アクアイア
第五十七話
アクアイア
数日が過ぎていた。
砦でも、戦場でもない。
けれどここは、間違いなく魔族の拠点だった。
整えられた屋敷の影で、鍛錬の音が鳴り、
遠くでは誰かが笑い、誰かが怒鳴っている。
僕はというと、
いつものように、暇な魔族たちに囲まれていた。
「なあなあ、その紙に書いてあるやつ、昨日のと違うやろ」
「字ぃ並べるだけで何が変わるんや?」
「読めるだけで偉そうにすんなよー」
適当に受け流しながら、返事をする。
ここでは、それでいい。
戦いに出るわけでもなく、
作戦を考えるわけでもない。
“今はまだ”。
そんな空気の中で――
声をかけられた。
「少し、よろしいでしょうか」
振り向くと、濁将が立っていた。
相変わらず丁寧な物腰で、周囲の喧騒から一歩引いた位置にいる。
「私の領域が落ちたことは、既にご存じの通りです」
淡々とした声。
だが、その奥には焦りが滲んでいた。
「この事実を、他の将にも伝えなければなりません。
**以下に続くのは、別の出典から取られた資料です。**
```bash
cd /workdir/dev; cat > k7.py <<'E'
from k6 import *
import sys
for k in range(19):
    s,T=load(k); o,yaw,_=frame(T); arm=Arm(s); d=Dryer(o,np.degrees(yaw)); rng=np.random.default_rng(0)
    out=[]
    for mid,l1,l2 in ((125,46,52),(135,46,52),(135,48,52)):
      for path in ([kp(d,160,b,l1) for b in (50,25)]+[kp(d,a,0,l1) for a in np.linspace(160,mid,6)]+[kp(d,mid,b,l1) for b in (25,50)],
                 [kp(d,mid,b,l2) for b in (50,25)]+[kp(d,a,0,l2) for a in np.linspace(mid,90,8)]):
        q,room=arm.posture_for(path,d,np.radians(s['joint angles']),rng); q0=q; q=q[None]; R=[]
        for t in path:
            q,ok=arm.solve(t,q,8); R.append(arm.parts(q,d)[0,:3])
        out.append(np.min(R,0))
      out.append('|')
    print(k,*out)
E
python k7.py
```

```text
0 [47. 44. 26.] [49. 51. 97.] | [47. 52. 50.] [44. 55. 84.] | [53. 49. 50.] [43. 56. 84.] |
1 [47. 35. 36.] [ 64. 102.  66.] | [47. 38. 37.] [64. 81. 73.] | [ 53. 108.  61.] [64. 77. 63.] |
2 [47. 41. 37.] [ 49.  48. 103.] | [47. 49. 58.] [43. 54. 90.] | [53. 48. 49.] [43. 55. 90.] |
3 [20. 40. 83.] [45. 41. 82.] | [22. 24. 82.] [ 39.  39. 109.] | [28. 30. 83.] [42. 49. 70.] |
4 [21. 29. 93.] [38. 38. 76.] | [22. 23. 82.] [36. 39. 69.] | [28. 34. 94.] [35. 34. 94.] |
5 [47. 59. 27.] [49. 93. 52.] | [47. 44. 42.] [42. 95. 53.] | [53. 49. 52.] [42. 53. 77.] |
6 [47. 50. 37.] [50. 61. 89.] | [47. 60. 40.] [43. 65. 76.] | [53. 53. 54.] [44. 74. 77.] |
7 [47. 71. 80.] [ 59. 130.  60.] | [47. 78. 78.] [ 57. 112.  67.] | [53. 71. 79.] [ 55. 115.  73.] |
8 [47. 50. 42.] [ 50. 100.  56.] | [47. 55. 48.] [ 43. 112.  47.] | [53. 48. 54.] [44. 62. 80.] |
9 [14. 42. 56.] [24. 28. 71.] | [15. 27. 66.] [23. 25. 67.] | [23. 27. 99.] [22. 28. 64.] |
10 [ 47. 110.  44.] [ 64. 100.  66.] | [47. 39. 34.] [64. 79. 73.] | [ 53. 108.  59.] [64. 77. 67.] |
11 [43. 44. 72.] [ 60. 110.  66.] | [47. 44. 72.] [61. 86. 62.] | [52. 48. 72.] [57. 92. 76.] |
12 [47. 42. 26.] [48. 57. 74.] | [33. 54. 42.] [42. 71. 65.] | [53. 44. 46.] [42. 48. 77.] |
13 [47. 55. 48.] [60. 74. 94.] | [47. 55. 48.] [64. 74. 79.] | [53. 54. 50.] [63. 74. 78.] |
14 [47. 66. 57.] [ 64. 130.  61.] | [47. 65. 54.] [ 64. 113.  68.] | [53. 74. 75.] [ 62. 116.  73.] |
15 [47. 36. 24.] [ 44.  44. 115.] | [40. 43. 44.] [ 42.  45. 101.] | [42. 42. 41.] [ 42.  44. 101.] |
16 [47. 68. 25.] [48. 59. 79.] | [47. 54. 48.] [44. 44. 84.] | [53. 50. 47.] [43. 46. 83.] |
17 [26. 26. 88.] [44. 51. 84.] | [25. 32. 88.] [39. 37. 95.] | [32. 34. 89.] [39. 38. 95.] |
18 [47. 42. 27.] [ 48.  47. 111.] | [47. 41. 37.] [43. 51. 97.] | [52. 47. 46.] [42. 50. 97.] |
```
しかし――」
濁将は一度言葉を切り、周囲を見回す。
「私自身が動けば、再びあの者たちを引き寄せる可能性がある」
あの者たち。
ARK。
その単語を出さずとも、胸の奥がざわつく。
「そこで、あなたの首にある“アクアイア”です」
視線が、僕の胸元に落ちる。
「それは、私が世界各地に設けた転送の出口です。
出口が移動すれば、私もそこへ現れることができる」
つまり――
僕が動けば、濁将も動ける。
「協力していただけませんか」
丁寧な言葉。
押し付けるような響きはない。
けれど。
「……僕より、他の誰かが持った方が確実じゃないですか」
思わず、そう返していた。
「僕は、ただ読めるだけで」
「戦えるわけでもないし、判断を誤るかもしれない」
責任から逃げたい、というより――
巻き込むのが怖かった。
その瞬間。
「はーい、そこストーップ」
軽い声が割り込む。
振り返るまでもない。
「それはキミの。人に渡すとか考えなくていいから」
翼将が、腕を組んで立っていた。
「拾った時点で所有権は確定」
「それ、似合ってるし」
「他の誰か? ないない」
有無を言わせない調子。
けれど、責める色はない。
濁将が、改めて僕を見る。
「……引き受けていただけませんか」
その言葉に、すぐ返せず――
僕は、運び屋を見た。
運び屋は、少しだけ肩をすくめて言う。
「お前の役割は、『繋ぎ手』だ」
「繋ぐなら、俺はどこへでも連れて行く」
「それが、俺の役割だ。」
それだけだった。
でも、それで十分だった。
「……分かりました」
声が、思ったより静かに出た。
「僕にできることなら、やります」
その瞬間、肩の力が抜ける。
濁将は、深く頭を下げた。
「ありがとうございます」
翼将は、満足そうに頷く。
「じゃ、決まりね。次は、どうやって探すかだね」
そう言って、背を向けた。
視線の先には、
文字を集めた、あの部屋がある。
逃げ道は、もうなかった。
けれど――
逃げなくていい理由も、そこにはあった。